Chapter 11.2, Problem 42E

a)

To determine

To state the null and alternative hypotheses.

Answer to Problem 42E

  $H_0$ : There is no association between Opinion about the astrology and degree held.

  $H_a$ : There is association between Opinion about the astrology and degree held.

Explanation of Solution

Given:

		Degree held
		Associate's	Bachelor's	Master's
Opinion about astrology	Not at all scientific	169	256	114
Very or sort of scientific	65	65	18

Calculation:

The null and alternative hypotheses:

  $H_0$ : There is no association between Opinion about the astrology and degree held.

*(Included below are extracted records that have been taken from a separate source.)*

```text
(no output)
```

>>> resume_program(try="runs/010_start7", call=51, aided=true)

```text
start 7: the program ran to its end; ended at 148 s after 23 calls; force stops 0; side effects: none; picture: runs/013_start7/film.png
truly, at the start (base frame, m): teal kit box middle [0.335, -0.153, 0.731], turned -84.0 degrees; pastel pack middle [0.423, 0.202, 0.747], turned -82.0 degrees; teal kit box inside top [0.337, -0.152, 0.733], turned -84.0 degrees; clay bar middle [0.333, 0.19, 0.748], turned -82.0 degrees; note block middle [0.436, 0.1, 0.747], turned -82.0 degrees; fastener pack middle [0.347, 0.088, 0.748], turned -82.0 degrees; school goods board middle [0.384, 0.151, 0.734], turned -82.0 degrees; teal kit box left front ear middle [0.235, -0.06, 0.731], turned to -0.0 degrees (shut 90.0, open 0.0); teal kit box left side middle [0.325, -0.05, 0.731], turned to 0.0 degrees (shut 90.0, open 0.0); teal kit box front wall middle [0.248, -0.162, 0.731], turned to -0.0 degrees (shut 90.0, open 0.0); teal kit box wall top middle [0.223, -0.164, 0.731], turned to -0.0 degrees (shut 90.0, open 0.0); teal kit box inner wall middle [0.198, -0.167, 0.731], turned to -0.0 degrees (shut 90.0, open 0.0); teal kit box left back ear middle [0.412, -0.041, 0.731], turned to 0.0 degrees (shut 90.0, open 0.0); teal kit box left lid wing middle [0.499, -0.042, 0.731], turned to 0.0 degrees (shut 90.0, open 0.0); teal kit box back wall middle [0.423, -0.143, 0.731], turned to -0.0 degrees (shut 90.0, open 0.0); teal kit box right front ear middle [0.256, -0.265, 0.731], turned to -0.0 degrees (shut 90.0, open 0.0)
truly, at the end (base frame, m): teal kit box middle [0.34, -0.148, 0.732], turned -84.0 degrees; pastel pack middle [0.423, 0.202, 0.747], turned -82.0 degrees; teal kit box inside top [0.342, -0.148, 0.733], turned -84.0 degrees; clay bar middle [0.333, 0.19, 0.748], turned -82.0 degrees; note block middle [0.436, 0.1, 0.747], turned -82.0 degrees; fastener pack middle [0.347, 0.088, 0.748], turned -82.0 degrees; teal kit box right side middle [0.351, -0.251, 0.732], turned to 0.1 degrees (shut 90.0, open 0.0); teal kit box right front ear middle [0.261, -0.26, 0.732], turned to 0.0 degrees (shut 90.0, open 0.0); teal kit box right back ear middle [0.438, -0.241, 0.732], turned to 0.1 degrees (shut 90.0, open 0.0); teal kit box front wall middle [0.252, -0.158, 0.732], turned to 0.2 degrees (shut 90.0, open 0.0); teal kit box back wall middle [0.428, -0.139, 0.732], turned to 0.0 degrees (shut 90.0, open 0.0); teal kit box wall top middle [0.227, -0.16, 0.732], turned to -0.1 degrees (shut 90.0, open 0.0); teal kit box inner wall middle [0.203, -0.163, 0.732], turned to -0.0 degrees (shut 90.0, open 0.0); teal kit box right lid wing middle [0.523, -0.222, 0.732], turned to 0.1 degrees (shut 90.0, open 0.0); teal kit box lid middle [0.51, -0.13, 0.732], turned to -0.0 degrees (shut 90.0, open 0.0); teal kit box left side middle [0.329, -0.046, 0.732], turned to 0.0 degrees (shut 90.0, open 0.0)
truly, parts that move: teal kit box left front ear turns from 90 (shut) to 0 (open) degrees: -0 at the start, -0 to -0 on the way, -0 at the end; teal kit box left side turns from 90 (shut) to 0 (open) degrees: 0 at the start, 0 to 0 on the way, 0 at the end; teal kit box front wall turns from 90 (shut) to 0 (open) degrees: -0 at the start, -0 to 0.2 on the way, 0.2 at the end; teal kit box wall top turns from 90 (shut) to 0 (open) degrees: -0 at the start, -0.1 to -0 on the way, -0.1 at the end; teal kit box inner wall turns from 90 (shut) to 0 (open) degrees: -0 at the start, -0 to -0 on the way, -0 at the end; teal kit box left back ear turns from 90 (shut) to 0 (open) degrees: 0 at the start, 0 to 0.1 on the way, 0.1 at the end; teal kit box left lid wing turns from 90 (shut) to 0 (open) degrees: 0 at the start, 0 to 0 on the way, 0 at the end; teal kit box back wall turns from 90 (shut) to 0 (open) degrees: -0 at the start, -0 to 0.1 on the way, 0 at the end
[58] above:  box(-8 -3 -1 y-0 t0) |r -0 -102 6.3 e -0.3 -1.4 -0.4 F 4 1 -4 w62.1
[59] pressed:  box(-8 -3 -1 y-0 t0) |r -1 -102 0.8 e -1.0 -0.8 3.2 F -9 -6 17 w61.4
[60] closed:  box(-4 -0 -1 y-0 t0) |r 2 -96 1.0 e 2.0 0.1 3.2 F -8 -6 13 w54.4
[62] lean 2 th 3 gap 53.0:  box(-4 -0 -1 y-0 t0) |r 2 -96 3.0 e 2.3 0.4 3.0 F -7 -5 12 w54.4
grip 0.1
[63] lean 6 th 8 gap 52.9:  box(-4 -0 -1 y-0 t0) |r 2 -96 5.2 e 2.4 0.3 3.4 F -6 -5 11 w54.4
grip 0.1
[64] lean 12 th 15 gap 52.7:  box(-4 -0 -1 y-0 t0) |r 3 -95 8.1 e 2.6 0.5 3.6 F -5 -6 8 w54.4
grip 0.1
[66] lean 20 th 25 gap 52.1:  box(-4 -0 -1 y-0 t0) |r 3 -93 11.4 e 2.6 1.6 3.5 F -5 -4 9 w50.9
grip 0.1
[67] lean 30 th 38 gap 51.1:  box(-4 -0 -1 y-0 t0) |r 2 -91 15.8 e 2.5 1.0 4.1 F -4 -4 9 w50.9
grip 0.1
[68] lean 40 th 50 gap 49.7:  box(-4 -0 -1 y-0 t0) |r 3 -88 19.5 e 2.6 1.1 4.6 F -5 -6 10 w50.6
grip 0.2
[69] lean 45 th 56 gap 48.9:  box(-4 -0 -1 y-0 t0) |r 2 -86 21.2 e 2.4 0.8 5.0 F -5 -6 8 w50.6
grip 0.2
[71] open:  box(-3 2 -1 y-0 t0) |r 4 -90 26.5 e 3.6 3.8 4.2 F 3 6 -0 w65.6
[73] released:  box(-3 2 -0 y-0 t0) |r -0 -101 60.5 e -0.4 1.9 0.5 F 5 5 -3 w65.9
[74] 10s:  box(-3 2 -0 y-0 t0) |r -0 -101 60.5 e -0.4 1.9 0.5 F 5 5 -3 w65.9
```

  $H_a$ : There is association between Opinion about the astrology and degree held

b)

To determine

To calculate expected counts.

Explanation of Solution

Given:

		Degree held
		Associate's	Bachelor's	Master's
Opinion about astrology	Not at all scientific	169	256	114
Very or sort of scientific	65	65	18

Formula:

  $E=\frac{r\times c}{n}$

Where, r = row total, c = column total and n = grand total.

Calculation:

		Associate's	Bachelor's	Master's	Total
Not at all scientific	Observed	169	256	114	539
	Expected	183.59	251.85	103.56	539.00
Very or sort of scientific	Observed	65	65	18	148
	Expected	50.41	69.15	28.44	148.00
Total	Observed	234	321	132	687
	Expected	234.00	321.00	132.00	687.00

c)

To determine

To calculate value of chi square test statistic, df and p-value.

Answer to Problem 42E

The chi-square test statistic is 10.58. The degrees of freedom = df = 2 and p-value = 0.0050

Explanation of Solution

Given:

		Degree held
		Associate's	Bachelor's	Master's
Opinion about astrology	Not at all scientific	169	256	114
Very or sort of scientific	65	65	18

Calculation:

		Associate's	Bachelor's	Master's	Total
Not at all scientific	Observed	169	256	114	539
	Expected	183.59	251.85	103.56	539.00
	(O - E)² / E	1.16	0.07	1.05	2.28
Very or sort of scientific	Observed	65	65	18	148
	Expected	50.41	69.15	28.44	148.00
	(O - E)² / E	4.22	0.25	3.83	8.30
Total	Observed	234	321	132	687
	Expected	234.00	321.00	132.00	687.00
	(O - E)² / E	5.38	0.32	4.88	10.58
		10.58	chi-square
		2	df
		.0050	p-value

Therefore, the chi-square test statistic is 10.58. The degrees of freedom = df = 2 and p-value = 0.0050.

d)

To determine

To state the conclusion.

Answer to Problem 42E

There is convincing evidence that there is association between Opinion about the astrology and degree held.

Explanation of Solution

Given:

The chi-square test statistic is 10.58. The degrees of freedom = df = 2 and p-value = 0.0050.

Calculation:

Decision: P-value < 0.05, reject H0.

Conclusion: There is convincing evidence that there is association between Opinion about the astrology and degree held.